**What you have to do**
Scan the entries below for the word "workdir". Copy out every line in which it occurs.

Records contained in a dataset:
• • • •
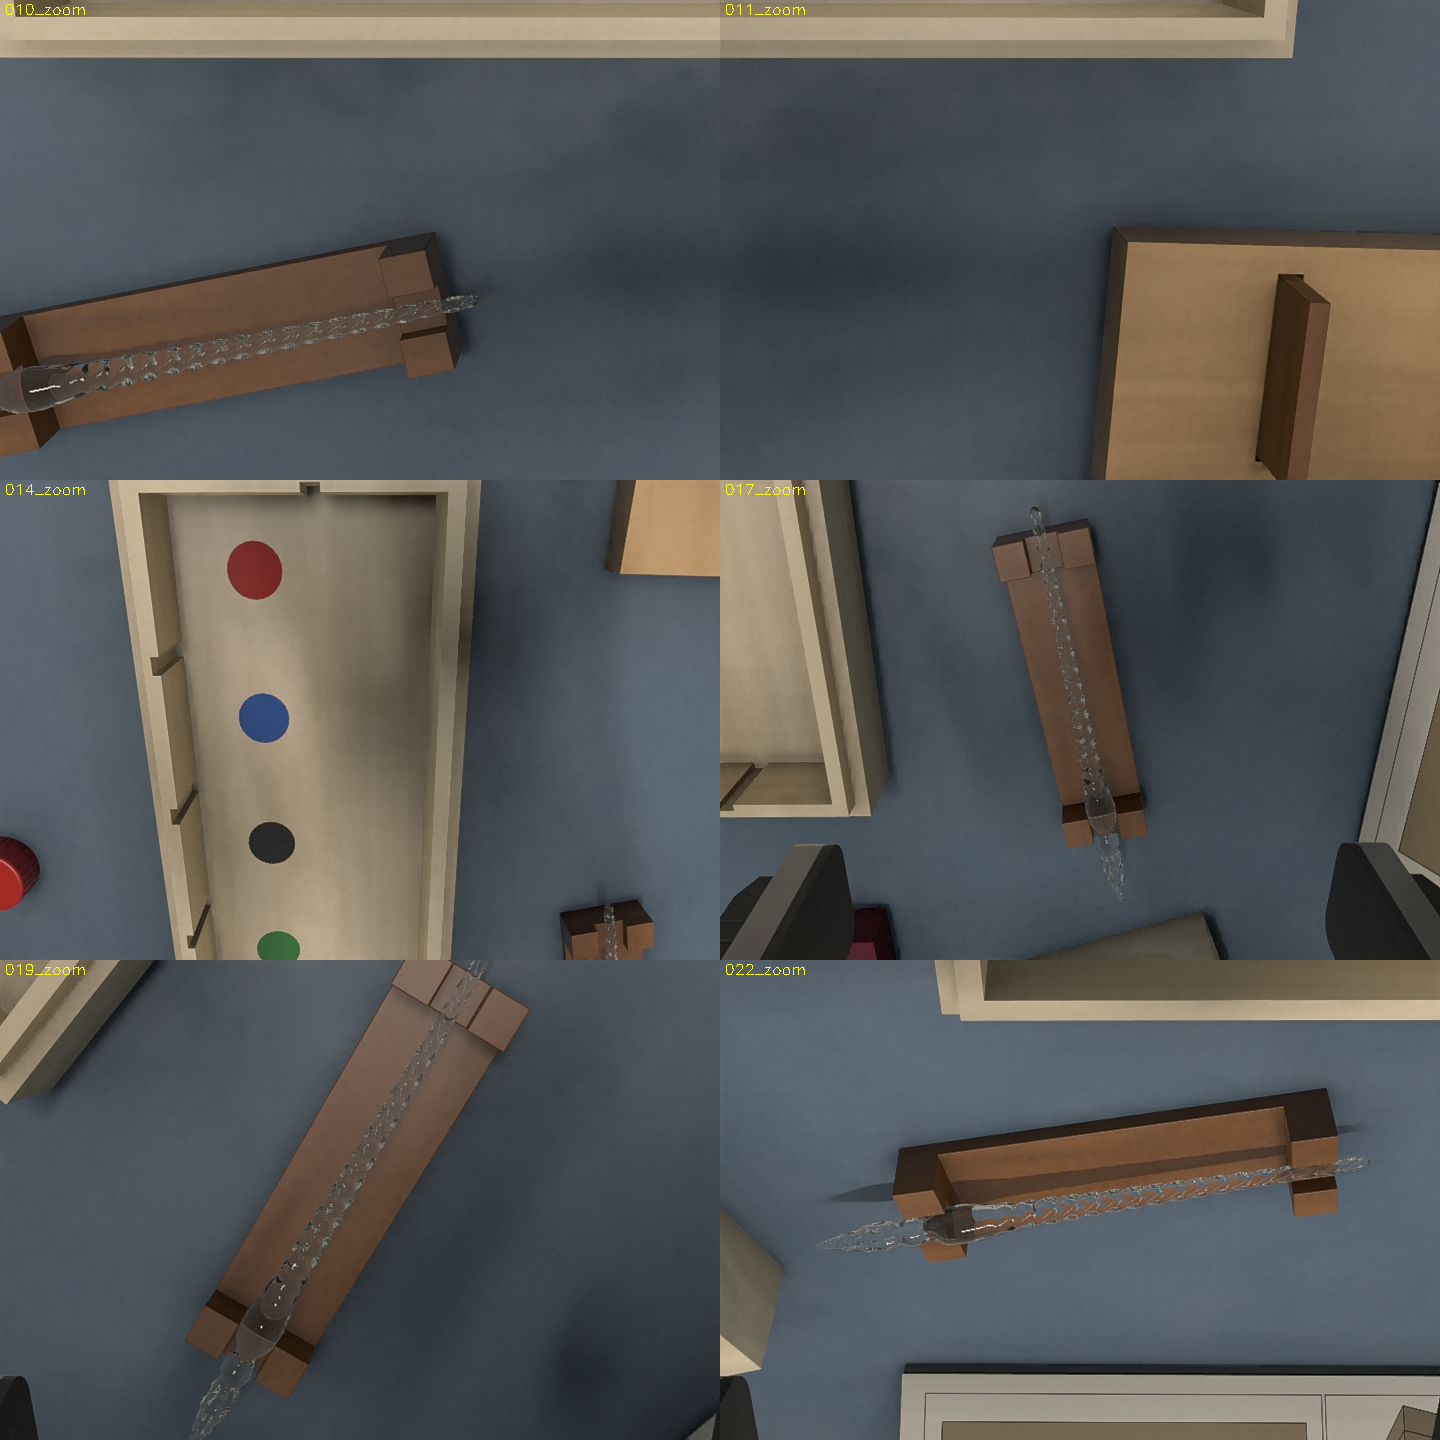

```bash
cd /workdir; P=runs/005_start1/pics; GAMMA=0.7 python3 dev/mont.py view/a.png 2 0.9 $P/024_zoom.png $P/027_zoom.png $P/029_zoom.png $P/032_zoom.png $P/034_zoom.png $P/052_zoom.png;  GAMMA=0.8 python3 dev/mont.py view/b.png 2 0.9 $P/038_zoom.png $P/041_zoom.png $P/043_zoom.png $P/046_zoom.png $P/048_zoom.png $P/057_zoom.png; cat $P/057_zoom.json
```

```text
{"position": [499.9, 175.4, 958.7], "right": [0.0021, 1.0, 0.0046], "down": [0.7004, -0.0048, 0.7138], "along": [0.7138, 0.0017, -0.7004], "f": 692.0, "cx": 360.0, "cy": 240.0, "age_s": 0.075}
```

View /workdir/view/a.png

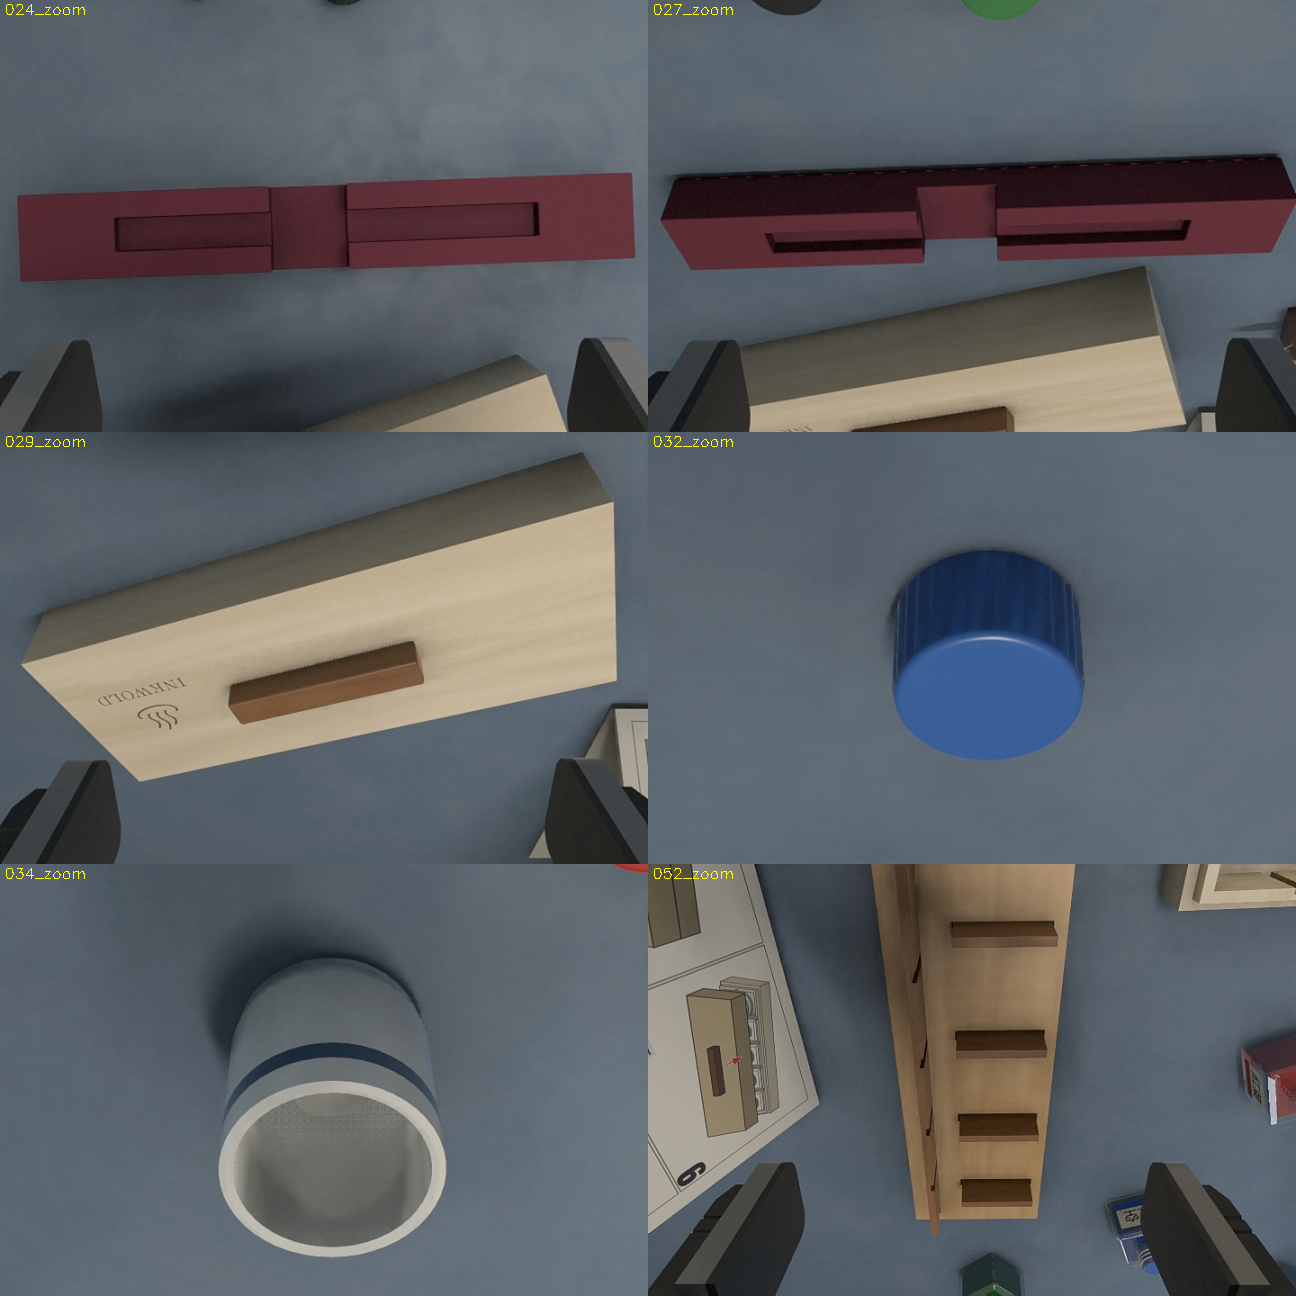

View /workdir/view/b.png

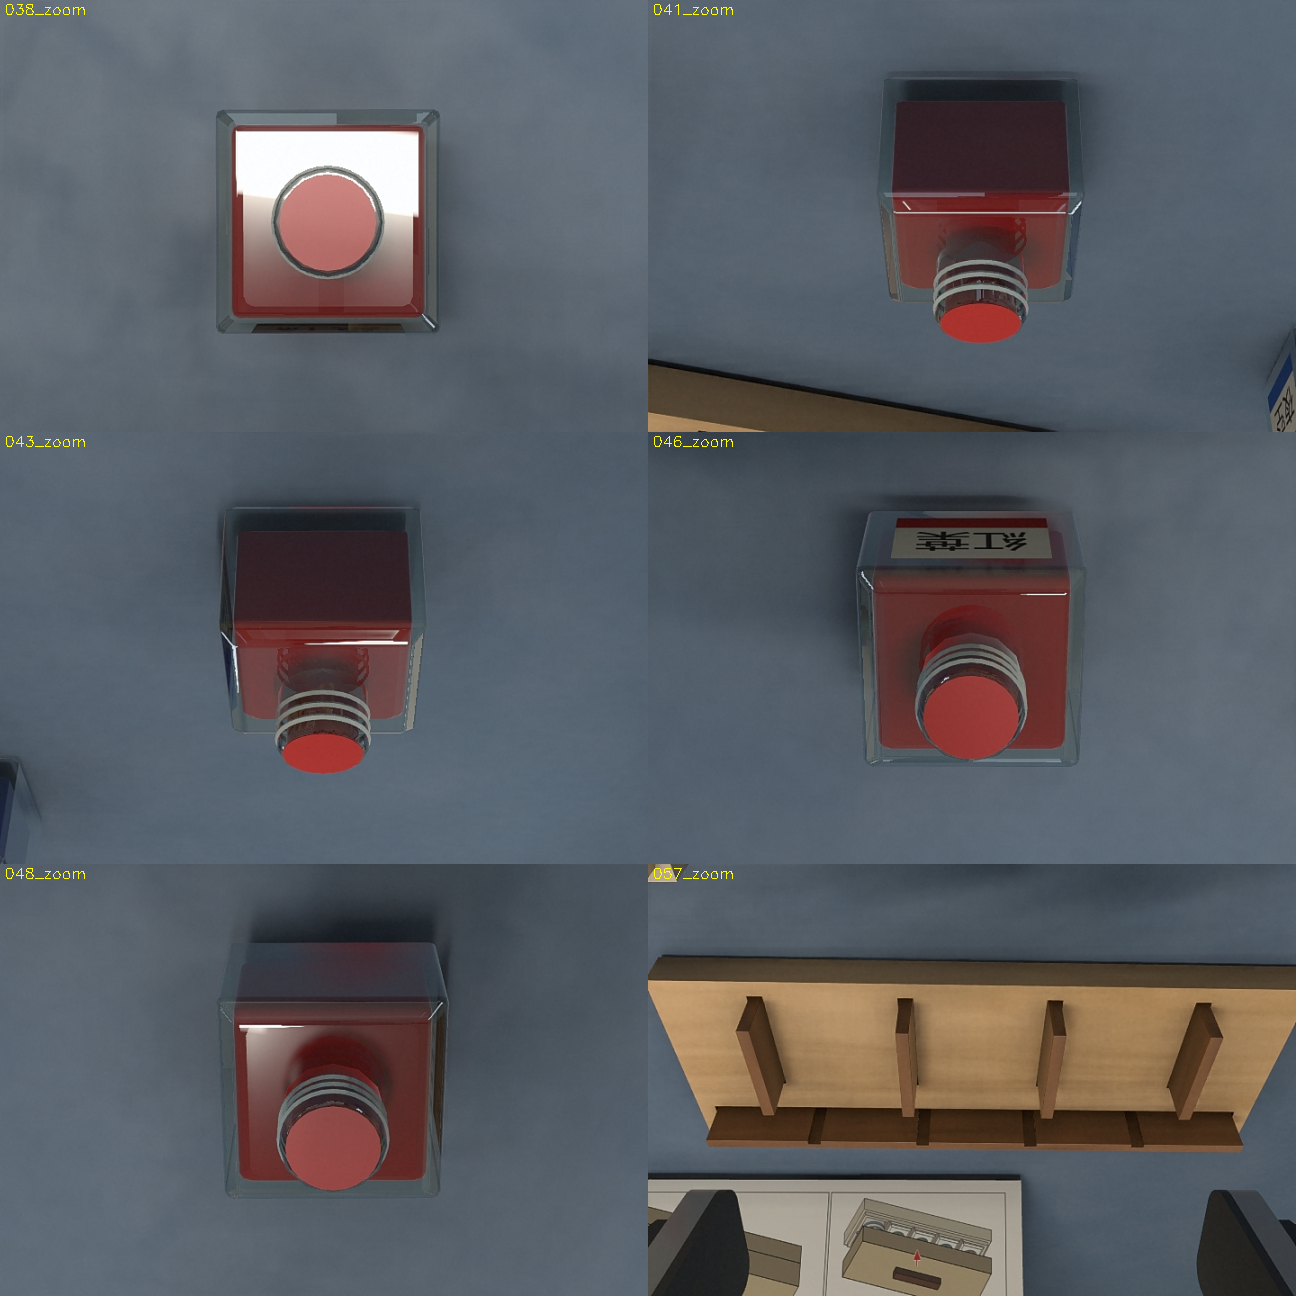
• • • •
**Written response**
cd /workdir; P=runs/005_start1/pics; GAMMA=0.7 python3 dev/mont.py view/a.png 2 0.9 $P/024_zoom.png $P/027_zoom.png $P/029_zoom.png $P/032_zoom.png $P/034_zoom.png $P/052_zoom.png;  GAMMA=0.8 python3 dev/mont.py view/b.png 2 0.9 $P/038_zoom.png $P/041_zoom.png $P/043_zoom.png $P/046_zoom.png $P/048_zoom.png $P/057_zoom.png; cat $P/057_zoom.json
View /workdir/view/a.png
View /workdir/view/b.png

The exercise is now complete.